Well, now it’s happened. Iranian icon Masih Alinejad has been damned as an Islamophobe. One of the theocratic regime’s most dreaded heretics, for her fearless defence of secular values and women’s rights, Alinejad has been living in exile in the United States since 2014. And last week she was marked with that shaming slur of ‘phobe’. Her crime? Daring to diss the hijab. Her accuser? None other than Mehdi Hasan – motormouth hack, darling of America’s coastal bourgeoisie, and someone who will never suffer the indignity of being told what to wear by preening, arrogant men who think they can talk to God.

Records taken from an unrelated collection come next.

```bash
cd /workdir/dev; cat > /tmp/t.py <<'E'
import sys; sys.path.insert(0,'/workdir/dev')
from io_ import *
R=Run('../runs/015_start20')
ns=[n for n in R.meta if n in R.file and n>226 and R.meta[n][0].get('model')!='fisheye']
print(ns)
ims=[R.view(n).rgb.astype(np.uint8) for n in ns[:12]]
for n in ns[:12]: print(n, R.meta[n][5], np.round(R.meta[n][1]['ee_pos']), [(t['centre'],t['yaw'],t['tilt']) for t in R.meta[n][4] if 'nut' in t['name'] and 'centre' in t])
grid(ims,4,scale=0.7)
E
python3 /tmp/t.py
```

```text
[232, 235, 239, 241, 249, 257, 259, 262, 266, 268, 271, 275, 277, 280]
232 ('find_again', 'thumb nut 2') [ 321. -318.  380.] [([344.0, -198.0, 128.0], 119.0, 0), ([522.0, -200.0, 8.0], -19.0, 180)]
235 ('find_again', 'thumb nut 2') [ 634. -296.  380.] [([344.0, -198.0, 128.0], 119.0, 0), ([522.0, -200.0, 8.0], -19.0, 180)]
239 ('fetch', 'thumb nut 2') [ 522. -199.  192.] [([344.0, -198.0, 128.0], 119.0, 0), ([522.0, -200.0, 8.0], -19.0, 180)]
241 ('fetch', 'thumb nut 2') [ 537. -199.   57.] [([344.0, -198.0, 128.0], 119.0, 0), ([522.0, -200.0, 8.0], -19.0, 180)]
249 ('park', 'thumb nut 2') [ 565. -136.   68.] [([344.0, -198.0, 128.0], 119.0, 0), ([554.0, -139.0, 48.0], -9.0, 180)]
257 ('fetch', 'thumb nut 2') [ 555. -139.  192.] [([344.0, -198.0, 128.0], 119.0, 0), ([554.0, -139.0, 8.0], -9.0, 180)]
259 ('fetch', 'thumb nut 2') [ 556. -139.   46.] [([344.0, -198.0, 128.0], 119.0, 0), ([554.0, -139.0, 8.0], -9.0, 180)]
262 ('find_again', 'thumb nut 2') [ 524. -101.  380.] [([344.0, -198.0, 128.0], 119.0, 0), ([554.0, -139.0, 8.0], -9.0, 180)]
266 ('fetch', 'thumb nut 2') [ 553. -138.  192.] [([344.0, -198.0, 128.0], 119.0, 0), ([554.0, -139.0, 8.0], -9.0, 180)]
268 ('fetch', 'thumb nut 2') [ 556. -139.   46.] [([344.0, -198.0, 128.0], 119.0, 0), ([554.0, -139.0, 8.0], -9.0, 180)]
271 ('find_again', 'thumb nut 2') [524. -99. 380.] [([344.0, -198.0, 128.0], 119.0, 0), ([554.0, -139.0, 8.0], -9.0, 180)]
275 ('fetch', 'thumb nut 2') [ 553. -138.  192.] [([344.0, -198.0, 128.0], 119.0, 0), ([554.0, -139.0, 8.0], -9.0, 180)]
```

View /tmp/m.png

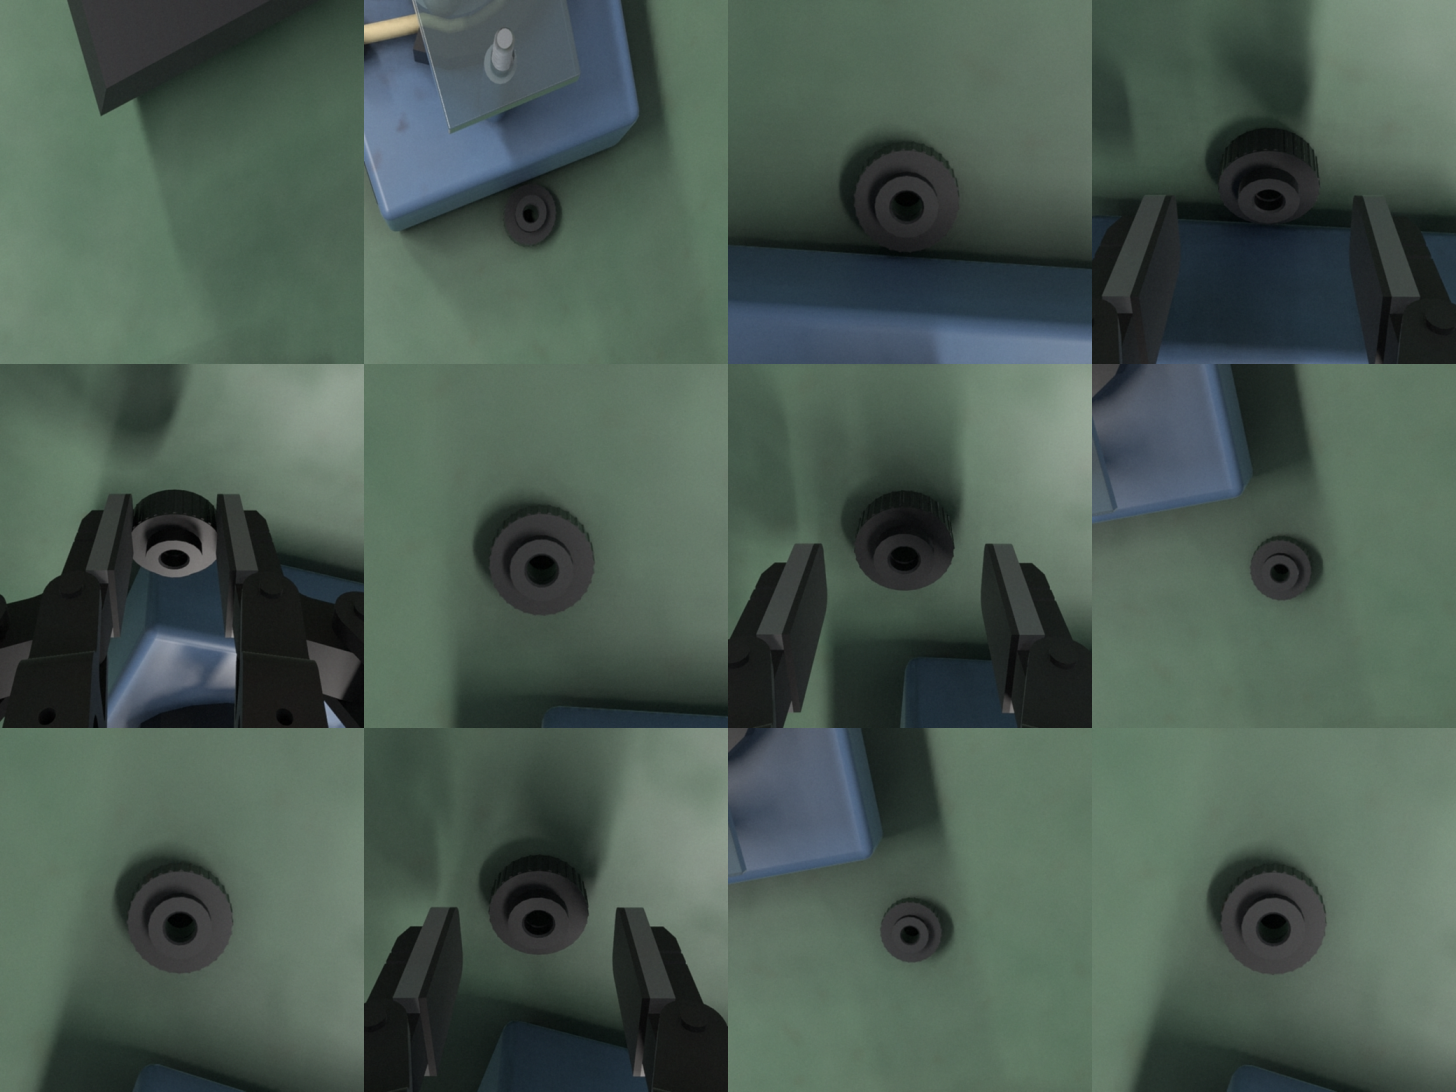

I don’t think I have ever been as much ‘team’ someone as I was Team Masih in her digital clash with Hasan. It kicked off on Thursday when Alinejad had the temerity to criticise New York’s sainted faux-Marxian mayor, Zohran Mamdani. His office put out a tweet celebrating World Hijab Day. This garment is a ‘powerful symbol of devotion and celebration of Muslim heritage’, it gushed. It’s also a powerful symbol of sexist suppression under the boot of theocracy, as anyone who can be arsed to watch the news from Iran will know. Alinejad wasn’t happy. She let rip.
‘Really? Right now?’, she tweeted in reply to City Hall’s clueless hijab-cheering. You fawn over this hair-shaming cloak while women in ‘my wounded country’ are being jailed, shot and killed for refusing [it]’, she thundered. She then mused on Mamdani’s yellow-bellied silence on the massacres in Iran. ‘Not a single word of sympathy from you’, she wrote. ‘No expression of solidarity.’ She wondered – searingly – what kind of supposed progressive is less interested in ‘standing with women’ than ‘standing with our jailers’.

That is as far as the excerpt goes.